Dana Tai Soon Burgess Dance Company
Kogod Courtyard
National Portrait Gallery
Washington, DC
May 4, 2019


This time Dana Tai Soon Burgess didn’t make a new dance but restaged his 2003 work. If memory serves, it emerged with fresh bravura and with a lyric thrust from start to stop. Apparently the current version, with a duration of 43 minutes, is a bit shorter than the original that was shown at Kennedy Center. Aspects of ritual and of a legendary reality distill from the choreography, music and visuals. The story is about people, indentured Korean immigrants to American-dominated pineapple plantations on Pacific islands. Burgess shows the fate and transformations of these migrants from 1903 to now – three generations in 116 years. There is an Ancestress who witnesses and presides over the action. Four other women and five men convey currencies and the passage of time. One of the men (Kelly Moss Southall) seems a leader of the Koreans, perhaps dealing with the absent Americans and safeguarding the Ancestress. One of the women (Christin Arthur) experiences the lives of these immigrants in concentrated form and expresses herself impressively. It is this role and Arthur’s performance of it that give “Tracings” unexpected links to some historic pieces of dance history. 

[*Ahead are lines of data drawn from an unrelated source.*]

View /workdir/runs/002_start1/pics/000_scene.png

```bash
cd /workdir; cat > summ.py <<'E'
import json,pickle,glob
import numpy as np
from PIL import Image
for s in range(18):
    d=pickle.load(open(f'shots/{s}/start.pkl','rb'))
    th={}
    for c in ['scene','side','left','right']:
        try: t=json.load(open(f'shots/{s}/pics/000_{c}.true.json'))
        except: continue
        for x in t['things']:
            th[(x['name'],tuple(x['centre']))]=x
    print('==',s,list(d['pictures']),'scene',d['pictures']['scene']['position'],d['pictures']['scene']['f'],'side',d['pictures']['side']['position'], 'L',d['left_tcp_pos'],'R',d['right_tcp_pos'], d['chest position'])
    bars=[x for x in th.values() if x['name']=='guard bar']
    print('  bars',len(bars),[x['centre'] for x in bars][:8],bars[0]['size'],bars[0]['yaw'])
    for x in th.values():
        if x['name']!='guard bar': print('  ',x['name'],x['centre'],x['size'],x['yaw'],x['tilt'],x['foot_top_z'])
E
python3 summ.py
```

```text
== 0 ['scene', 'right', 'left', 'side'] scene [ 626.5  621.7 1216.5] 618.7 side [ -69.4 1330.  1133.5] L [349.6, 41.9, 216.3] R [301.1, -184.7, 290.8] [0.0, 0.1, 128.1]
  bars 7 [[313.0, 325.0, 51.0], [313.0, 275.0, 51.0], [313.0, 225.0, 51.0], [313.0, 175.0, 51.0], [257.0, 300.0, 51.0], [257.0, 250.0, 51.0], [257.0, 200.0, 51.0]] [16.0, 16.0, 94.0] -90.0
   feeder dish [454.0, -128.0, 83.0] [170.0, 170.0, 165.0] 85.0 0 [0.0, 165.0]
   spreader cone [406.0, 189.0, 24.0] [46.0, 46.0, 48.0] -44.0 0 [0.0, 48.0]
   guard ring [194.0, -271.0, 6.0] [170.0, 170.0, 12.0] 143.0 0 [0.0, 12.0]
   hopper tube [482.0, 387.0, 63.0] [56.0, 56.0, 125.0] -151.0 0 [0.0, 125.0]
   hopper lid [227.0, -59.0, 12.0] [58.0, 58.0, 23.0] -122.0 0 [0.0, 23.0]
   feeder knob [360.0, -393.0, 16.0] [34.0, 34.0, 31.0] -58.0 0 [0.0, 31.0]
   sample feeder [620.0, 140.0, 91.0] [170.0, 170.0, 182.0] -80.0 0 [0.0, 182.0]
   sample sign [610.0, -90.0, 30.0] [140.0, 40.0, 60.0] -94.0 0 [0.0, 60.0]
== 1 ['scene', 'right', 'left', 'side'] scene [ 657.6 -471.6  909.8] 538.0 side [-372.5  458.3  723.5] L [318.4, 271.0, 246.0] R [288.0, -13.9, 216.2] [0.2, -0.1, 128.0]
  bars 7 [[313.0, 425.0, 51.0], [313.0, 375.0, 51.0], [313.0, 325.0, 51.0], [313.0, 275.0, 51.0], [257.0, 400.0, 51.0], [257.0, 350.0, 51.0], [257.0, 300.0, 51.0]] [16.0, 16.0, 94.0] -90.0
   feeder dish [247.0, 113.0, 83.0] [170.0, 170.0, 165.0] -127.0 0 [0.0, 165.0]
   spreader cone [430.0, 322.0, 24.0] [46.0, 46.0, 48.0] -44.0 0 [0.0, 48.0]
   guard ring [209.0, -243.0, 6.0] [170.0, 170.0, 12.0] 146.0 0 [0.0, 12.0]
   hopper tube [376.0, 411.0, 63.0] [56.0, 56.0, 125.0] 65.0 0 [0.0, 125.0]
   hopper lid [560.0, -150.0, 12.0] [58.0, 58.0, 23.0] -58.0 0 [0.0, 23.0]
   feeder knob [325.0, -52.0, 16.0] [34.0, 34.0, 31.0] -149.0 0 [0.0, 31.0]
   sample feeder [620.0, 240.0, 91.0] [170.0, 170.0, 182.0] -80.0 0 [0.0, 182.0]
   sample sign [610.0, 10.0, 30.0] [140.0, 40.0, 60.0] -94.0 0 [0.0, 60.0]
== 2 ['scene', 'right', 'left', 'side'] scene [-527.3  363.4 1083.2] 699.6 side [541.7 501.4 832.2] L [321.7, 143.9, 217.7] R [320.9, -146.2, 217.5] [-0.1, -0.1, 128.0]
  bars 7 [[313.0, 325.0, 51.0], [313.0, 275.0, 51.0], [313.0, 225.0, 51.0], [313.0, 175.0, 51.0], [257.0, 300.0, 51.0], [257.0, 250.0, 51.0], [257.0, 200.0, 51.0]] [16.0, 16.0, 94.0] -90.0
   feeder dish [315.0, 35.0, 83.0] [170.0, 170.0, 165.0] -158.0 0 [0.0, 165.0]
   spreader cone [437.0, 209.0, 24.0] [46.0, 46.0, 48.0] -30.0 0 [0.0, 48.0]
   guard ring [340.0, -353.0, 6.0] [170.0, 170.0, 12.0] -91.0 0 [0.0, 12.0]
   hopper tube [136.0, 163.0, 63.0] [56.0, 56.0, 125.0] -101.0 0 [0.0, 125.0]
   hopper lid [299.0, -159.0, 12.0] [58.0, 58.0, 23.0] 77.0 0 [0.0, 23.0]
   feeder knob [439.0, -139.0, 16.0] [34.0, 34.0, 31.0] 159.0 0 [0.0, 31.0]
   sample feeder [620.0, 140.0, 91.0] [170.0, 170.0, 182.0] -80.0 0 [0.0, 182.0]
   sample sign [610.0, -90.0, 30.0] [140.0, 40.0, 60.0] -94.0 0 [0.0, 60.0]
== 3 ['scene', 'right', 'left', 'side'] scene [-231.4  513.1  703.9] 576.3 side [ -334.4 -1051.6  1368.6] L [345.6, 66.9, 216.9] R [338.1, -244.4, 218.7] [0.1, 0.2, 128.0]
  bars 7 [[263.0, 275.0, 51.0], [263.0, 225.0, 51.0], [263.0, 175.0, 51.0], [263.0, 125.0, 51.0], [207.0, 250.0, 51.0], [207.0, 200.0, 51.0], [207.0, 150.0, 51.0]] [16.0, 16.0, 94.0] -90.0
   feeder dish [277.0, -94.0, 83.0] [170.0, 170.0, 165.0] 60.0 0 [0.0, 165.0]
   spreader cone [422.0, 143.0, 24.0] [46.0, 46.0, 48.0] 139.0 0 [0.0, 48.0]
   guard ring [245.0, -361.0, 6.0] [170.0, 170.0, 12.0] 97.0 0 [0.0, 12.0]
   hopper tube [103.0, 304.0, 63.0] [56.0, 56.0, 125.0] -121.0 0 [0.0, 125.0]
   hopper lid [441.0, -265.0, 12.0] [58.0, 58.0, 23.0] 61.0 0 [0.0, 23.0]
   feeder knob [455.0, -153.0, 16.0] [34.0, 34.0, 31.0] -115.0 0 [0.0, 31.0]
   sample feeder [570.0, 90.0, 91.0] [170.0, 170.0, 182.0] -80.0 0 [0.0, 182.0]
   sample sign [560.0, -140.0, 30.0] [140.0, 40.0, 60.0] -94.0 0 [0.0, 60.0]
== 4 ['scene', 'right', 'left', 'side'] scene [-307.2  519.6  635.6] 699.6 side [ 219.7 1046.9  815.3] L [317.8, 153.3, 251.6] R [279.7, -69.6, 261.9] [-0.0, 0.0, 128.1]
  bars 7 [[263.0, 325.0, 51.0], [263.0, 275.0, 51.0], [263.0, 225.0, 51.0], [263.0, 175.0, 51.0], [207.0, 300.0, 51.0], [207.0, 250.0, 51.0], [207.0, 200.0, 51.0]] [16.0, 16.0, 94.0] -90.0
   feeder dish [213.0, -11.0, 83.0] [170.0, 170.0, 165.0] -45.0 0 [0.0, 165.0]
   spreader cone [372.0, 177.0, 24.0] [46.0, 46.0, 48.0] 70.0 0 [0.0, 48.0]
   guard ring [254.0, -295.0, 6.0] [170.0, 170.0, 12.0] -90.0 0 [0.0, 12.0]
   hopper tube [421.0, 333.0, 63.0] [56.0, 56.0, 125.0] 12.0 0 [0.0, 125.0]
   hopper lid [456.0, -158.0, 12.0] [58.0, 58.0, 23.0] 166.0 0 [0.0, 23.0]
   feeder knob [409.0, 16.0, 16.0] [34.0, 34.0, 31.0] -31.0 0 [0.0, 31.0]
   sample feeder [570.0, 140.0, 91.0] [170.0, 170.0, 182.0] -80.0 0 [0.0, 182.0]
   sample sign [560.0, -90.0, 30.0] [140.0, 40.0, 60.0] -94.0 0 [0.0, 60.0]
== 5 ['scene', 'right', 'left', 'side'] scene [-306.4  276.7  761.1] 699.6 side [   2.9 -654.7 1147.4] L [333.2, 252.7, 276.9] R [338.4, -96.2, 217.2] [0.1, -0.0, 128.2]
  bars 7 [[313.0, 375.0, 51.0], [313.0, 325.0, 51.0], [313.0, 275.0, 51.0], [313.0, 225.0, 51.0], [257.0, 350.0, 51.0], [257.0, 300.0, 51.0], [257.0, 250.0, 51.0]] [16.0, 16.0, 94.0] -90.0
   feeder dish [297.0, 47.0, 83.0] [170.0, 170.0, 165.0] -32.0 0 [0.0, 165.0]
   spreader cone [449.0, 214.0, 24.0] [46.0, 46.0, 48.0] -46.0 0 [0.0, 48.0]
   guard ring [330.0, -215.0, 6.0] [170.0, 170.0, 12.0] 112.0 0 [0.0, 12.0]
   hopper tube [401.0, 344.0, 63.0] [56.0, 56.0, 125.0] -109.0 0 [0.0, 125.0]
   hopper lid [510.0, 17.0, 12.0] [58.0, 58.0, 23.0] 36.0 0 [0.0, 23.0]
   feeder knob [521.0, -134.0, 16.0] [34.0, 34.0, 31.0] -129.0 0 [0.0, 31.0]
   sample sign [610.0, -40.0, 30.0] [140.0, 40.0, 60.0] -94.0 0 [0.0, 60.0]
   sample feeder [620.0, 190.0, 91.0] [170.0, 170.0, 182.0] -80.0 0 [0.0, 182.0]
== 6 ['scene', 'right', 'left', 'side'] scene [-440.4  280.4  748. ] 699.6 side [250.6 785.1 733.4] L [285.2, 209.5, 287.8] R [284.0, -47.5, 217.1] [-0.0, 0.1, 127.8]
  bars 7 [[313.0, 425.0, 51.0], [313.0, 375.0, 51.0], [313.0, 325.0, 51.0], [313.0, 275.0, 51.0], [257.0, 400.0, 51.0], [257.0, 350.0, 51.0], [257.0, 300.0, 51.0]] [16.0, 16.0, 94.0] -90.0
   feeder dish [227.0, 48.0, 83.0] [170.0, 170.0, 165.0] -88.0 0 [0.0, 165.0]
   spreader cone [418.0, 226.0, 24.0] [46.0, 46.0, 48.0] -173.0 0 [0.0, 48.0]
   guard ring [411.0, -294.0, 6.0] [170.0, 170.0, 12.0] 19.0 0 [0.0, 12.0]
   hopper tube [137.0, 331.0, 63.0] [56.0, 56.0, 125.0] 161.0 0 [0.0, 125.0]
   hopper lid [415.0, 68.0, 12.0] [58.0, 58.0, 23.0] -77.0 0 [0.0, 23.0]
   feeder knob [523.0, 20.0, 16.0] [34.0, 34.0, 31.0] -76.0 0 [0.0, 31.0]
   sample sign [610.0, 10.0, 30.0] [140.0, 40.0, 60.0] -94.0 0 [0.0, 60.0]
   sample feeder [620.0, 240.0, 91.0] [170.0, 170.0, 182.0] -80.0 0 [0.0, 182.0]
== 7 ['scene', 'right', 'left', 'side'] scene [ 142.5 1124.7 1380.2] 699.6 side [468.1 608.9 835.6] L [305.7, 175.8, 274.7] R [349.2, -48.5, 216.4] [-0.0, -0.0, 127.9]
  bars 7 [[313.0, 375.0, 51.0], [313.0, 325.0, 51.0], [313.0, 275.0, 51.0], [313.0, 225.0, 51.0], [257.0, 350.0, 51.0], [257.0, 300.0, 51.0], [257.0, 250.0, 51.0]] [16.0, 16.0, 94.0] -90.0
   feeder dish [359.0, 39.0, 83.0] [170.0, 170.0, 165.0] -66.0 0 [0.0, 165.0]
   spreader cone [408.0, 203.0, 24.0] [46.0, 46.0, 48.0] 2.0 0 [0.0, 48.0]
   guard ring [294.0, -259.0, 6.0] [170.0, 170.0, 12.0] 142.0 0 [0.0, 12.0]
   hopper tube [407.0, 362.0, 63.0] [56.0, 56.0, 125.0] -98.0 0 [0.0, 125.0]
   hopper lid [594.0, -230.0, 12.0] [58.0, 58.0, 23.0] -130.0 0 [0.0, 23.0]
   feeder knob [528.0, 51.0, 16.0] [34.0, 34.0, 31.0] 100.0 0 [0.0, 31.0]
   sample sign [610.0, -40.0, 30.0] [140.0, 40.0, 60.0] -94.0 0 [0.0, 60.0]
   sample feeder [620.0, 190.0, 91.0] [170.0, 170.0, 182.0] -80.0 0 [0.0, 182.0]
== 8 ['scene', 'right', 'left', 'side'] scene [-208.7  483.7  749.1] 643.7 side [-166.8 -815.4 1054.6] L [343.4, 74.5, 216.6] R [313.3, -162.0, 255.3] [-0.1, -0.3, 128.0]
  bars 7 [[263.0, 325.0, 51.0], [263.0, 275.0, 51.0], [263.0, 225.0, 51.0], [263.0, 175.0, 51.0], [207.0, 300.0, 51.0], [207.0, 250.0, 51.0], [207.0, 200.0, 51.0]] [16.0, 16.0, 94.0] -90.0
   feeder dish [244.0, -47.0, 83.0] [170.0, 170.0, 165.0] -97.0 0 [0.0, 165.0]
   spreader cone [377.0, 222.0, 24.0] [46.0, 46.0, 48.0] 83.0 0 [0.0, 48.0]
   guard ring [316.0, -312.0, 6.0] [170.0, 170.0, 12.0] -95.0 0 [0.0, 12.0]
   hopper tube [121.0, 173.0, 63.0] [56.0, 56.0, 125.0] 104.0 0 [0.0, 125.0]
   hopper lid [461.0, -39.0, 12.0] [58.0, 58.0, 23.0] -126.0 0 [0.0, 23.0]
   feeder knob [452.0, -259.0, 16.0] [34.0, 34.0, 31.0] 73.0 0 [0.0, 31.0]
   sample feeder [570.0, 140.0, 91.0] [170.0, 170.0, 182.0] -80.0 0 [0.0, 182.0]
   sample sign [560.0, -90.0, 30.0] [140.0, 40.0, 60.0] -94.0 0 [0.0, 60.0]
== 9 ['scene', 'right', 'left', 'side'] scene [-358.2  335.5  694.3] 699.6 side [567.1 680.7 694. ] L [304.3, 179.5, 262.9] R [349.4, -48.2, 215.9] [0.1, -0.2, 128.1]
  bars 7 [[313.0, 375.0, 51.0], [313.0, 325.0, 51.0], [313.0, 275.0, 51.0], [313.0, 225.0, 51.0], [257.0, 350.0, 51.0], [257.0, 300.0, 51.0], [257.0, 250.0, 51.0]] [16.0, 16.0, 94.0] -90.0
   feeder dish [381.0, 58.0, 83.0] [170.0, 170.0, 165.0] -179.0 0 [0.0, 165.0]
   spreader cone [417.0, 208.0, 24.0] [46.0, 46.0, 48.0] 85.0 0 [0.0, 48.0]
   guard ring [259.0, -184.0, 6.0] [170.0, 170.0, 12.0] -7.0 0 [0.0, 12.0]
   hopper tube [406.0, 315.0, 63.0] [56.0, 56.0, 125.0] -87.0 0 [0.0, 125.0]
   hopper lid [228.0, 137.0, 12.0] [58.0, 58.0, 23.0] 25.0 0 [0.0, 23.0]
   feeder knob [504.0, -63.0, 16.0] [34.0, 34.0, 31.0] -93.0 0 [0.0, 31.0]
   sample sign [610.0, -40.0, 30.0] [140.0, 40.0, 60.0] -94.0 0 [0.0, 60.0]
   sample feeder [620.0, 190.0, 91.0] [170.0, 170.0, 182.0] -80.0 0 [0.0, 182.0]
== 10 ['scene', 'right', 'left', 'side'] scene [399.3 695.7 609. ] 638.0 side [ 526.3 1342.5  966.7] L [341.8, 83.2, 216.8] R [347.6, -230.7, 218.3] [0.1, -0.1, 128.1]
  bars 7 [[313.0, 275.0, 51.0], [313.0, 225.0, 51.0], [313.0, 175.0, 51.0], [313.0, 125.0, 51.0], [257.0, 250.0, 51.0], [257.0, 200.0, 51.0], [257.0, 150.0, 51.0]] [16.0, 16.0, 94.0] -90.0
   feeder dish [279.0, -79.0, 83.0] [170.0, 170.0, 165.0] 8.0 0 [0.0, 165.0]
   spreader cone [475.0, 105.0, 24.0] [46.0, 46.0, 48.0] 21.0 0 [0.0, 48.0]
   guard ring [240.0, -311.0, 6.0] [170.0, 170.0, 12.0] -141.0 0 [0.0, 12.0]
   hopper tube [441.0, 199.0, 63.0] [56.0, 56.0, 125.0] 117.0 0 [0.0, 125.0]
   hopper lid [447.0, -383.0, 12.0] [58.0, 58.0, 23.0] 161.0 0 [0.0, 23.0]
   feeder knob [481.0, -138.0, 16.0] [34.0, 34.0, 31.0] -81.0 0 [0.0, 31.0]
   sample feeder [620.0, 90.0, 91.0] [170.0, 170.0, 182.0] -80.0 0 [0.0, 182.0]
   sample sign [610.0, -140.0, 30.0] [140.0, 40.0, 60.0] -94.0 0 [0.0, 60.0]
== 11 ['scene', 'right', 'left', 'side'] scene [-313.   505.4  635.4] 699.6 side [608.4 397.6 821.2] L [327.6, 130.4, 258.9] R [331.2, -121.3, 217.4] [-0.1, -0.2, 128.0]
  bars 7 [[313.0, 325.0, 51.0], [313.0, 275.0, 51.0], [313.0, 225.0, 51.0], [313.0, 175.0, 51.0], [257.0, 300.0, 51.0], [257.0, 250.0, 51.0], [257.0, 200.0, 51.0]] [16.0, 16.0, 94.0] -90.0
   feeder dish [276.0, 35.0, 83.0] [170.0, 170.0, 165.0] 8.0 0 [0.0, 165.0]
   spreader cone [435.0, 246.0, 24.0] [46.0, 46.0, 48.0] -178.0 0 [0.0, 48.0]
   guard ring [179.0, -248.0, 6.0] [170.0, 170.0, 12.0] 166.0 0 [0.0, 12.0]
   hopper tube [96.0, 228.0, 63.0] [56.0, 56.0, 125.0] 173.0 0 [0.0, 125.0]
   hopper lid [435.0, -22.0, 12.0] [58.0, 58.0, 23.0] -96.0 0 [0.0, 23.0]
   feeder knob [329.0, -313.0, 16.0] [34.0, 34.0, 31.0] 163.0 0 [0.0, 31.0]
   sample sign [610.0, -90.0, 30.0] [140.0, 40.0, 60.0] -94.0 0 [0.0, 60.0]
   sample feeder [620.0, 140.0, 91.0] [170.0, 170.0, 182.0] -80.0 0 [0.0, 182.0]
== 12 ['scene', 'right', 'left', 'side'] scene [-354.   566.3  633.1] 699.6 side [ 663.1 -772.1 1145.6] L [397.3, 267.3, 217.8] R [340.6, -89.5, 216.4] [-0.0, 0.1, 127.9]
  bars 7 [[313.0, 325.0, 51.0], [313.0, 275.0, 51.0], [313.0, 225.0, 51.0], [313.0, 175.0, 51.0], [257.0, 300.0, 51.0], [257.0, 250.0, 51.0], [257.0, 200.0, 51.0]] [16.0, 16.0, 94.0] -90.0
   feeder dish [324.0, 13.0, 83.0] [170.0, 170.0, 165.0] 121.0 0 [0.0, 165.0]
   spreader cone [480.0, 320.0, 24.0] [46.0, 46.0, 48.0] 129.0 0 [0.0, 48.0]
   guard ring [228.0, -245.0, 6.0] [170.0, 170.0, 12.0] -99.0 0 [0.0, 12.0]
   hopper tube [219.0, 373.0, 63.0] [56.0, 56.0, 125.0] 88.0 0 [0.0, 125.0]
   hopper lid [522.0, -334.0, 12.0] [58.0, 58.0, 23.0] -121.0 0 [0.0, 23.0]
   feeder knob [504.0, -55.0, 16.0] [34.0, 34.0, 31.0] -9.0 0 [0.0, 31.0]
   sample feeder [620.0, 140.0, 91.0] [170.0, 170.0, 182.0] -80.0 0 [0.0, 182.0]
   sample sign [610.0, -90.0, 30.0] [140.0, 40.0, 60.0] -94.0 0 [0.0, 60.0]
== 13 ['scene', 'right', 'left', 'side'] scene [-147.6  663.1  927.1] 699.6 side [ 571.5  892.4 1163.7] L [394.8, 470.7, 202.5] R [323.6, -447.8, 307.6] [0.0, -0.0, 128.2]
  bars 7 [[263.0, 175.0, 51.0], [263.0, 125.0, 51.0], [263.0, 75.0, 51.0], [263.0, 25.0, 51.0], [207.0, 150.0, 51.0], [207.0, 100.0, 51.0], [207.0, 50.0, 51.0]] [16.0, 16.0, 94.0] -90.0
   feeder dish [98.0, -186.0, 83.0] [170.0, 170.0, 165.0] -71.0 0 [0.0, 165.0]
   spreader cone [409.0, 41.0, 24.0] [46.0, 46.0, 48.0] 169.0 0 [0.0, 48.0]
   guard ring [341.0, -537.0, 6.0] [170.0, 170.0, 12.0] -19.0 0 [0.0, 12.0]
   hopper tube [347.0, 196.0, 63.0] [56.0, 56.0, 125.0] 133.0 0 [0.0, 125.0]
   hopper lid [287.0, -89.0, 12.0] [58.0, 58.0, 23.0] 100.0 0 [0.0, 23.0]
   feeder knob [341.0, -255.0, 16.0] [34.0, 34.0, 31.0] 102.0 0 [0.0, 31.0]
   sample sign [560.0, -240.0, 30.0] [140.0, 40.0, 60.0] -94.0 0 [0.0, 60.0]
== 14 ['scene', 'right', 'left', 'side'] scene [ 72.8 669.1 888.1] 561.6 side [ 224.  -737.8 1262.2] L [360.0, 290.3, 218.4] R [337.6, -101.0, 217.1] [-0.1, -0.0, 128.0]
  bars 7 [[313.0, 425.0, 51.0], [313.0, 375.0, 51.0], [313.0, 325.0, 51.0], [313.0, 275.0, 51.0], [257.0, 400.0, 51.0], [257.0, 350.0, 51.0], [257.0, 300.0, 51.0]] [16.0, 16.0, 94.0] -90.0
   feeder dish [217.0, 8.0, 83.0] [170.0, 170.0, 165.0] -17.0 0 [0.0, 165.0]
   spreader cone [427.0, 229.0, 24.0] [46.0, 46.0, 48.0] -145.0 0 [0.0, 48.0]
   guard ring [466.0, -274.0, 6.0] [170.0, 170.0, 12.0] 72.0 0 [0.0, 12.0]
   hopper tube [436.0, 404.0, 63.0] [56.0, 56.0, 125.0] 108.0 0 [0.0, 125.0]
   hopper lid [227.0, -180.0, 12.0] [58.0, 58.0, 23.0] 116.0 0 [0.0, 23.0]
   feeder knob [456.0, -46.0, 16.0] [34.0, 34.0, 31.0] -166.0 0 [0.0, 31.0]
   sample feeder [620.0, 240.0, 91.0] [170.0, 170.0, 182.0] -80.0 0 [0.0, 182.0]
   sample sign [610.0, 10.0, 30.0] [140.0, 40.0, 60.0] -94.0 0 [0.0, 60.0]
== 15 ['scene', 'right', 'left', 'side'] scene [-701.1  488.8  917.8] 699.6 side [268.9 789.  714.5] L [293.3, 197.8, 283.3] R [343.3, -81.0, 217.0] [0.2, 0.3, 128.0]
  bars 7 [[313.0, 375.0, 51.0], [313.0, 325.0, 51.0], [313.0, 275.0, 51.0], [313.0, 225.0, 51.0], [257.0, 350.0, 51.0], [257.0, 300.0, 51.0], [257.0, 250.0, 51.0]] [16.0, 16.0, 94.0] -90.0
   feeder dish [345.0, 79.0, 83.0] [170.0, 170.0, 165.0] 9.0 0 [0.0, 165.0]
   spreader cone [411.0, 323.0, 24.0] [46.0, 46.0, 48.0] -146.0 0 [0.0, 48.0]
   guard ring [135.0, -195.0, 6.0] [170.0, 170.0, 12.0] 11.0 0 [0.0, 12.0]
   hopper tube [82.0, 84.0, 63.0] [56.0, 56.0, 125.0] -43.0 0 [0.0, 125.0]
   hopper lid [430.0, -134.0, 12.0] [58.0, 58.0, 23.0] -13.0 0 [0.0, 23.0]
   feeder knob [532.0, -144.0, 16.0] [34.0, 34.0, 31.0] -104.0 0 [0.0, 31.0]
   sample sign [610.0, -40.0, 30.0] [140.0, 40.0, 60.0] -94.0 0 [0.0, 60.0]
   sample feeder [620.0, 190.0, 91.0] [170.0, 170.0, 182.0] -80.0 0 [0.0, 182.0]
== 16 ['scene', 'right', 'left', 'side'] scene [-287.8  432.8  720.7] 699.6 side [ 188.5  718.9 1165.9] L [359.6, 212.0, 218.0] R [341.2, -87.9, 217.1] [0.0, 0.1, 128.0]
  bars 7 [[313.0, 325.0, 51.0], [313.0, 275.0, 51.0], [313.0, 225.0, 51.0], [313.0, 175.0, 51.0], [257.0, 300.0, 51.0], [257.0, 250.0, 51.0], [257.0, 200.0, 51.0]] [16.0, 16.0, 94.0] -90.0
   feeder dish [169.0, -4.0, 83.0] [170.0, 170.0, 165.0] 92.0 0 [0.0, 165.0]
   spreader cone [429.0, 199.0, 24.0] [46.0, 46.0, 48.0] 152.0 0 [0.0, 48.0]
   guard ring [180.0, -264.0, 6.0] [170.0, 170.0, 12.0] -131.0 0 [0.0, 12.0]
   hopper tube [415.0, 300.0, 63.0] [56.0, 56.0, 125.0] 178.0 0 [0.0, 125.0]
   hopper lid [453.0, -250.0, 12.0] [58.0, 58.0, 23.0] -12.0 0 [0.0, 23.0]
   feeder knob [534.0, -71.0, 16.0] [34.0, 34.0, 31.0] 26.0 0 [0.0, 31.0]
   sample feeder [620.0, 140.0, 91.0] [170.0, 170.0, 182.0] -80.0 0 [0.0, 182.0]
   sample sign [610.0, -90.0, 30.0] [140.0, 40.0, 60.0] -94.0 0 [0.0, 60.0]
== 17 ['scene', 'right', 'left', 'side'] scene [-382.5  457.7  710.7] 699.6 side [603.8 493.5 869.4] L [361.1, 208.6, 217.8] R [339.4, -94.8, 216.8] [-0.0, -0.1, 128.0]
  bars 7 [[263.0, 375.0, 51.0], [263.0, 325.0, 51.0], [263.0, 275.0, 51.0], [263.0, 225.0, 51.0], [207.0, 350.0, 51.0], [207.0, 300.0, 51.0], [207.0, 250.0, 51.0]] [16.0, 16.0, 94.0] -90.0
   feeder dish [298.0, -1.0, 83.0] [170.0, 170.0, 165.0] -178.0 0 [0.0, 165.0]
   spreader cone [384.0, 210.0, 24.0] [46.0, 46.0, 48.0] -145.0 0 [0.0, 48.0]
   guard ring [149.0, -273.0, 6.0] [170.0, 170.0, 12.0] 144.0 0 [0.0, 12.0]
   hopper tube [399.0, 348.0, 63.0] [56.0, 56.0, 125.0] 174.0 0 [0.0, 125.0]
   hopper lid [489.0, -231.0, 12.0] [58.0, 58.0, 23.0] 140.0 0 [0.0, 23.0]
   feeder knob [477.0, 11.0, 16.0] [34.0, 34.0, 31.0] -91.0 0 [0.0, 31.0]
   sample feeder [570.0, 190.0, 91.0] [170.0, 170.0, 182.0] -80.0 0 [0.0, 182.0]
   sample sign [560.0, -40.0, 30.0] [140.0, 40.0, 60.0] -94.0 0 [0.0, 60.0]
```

As a strong modern dancer with a balletic line, Christin Arthur tackles Burgess’s step clusters and spools them out melodically and with dramatic emphases. This touches off in “Tracings” a whiff of exotic ballets like “La Bayadere” and “Le Corsaire”. Burgess doesn’t resort to divertissements and yet there is a sense of play as well as of myth as the woman Arthur represents does more than persist. She labors in the fields and perhaps in childbirth. She grows as a person and proves to be productive. The mask she sometimes wears and sometimes hides has multiple lives. 

Music for the production by Aaron Leitko and Jason Kao Hwang seemed a wind tossed, yet unified score that went well with the silken pastels of Judy Hansen’s costumes and with the sets and blanched props (pineapples, luggage) by K. Moss Southall. In the role of Ancestress, Anna Kang Burgess (visual artist and mother of the “Tracings” choreographer) stood, walked, sat and watched not with a Martha Graham hunger but stoically.